I know people say just act yourself, and if that person does not like you, then they are not right for you. The thing is, I don't think I act myself at times (like I am not a good conversationalist, and so sometimes I'll say things that don't really reflect who I am), and that sometimes I am not really showing what I am like, and I'm worried that this will happen when I talk to her.

Posted

There's an entire subset of socially awkward guys who make the same mistake you are making.

 

There is no perfect approach. You can't "get it right", so don't bother sweating that. Women aren't an equation (actually, they are, but it's all variables and no constants!).

 

And every college age guys needs to realize on fact: This is the easiest time in your life to get laid.

 

College is a ****ing wonderland. Most of the girls at any time seem to be unattached (or at least not overly attached). They're far away from all the people who used to judge them. There's a nearly inexhaustible supply of them.

 

To not get laid in college is simply an indefensible personal failure. That so many college kids manage to never find anyone is astonishing to me.

 

I miss college.
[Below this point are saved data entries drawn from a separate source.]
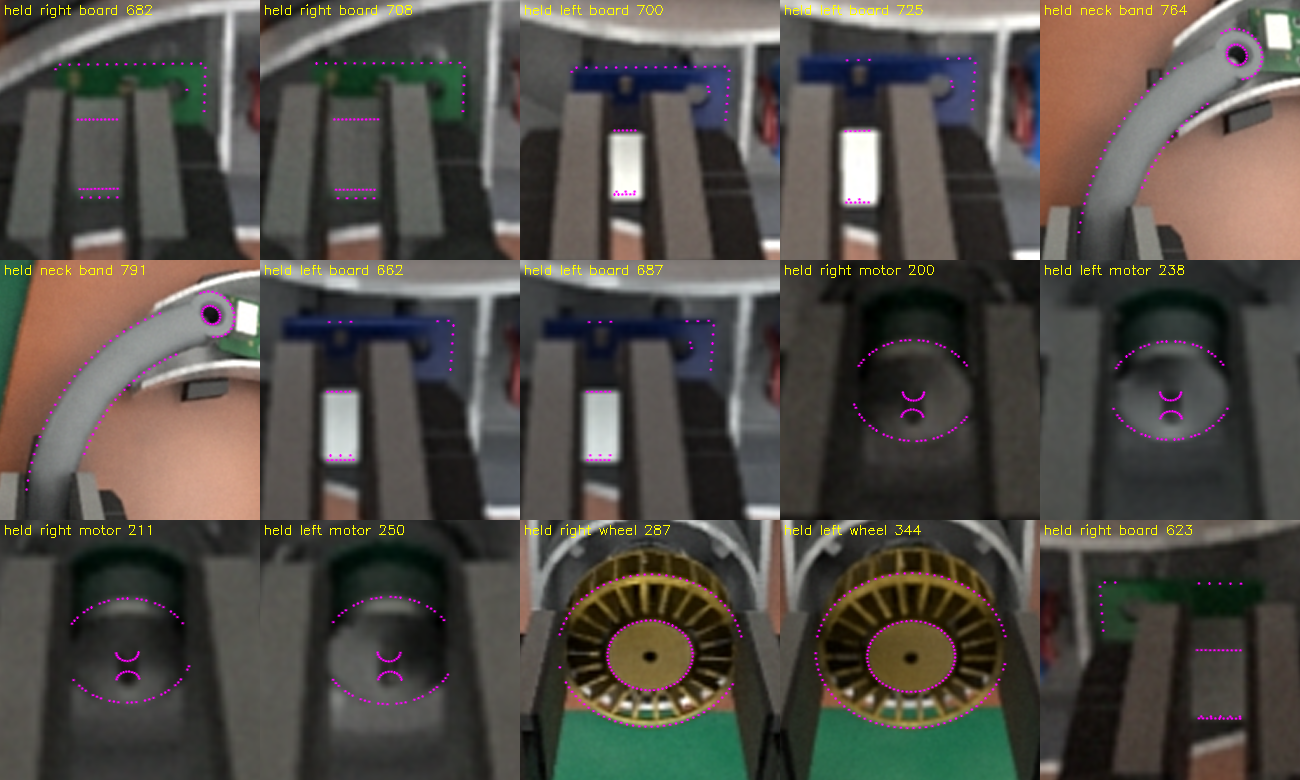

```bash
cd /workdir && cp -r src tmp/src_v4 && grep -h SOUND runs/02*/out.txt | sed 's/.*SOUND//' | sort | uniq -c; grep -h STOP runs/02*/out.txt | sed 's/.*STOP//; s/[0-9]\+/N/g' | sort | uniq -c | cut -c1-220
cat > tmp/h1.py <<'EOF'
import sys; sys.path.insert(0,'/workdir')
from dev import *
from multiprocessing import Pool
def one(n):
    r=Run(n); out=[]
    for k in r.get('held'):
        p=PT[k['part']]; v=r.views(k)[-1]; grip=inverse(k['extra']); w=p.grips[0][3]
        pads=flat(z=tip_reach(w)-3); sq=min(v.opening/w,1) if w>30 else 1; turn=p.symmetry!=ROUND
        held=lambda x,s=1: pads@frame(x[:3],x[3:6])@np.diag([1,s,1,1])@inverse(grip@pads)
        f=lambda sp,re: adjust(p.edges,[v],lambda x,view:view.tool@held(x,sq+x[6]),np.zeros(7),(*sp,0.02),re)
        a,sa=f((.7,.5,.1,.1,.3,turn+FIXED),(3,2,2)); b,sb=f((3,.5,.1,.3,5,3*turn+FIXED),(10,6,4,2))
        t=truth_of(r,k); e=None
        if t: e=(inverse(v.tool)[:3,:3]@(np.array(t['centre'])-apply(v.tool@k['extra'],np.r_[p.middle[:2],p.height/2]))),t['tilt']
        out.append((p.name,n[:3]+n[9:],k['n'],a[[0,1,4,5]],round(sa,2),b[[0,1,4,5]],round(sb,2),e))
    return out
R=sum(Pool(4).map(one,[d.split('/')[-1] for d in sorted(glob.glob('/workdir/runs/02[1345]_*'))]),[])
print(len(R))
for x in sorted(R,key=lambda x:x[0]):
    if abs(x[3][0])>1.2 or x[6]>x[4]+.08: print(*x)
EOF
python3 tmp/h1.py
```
College was so easy it caused my sexiness to atrophy. It took me years after college to develop any real game again.

  • Author
Posted

I think there are some girls that if I ask out, they would probably say yes right now, but I am not really physically attracted to them. I've kind of set a standard for myself (it's not some supermodel level standard either), and I really want to stay above that standard. I'm not a bad looking guy, and I think that if I date someone who I am physically attracted to as well as having matching personalities, I just think a relationship would work out a lot better.

 

As for hooking up with college girls, first of all, I'm not very good at that (or I don't think I'm very good). Like sure I don't mind going out to a party or a club, but I don't really know what to say in those kinds of environments. Maybe it's because I'm not really comfortable in those environments, but I feel like I am much more comfortable meeting girls outside of those environments. Also, it seems like the complications involved in hook ups are kind of difficult to deal with, such as the day after.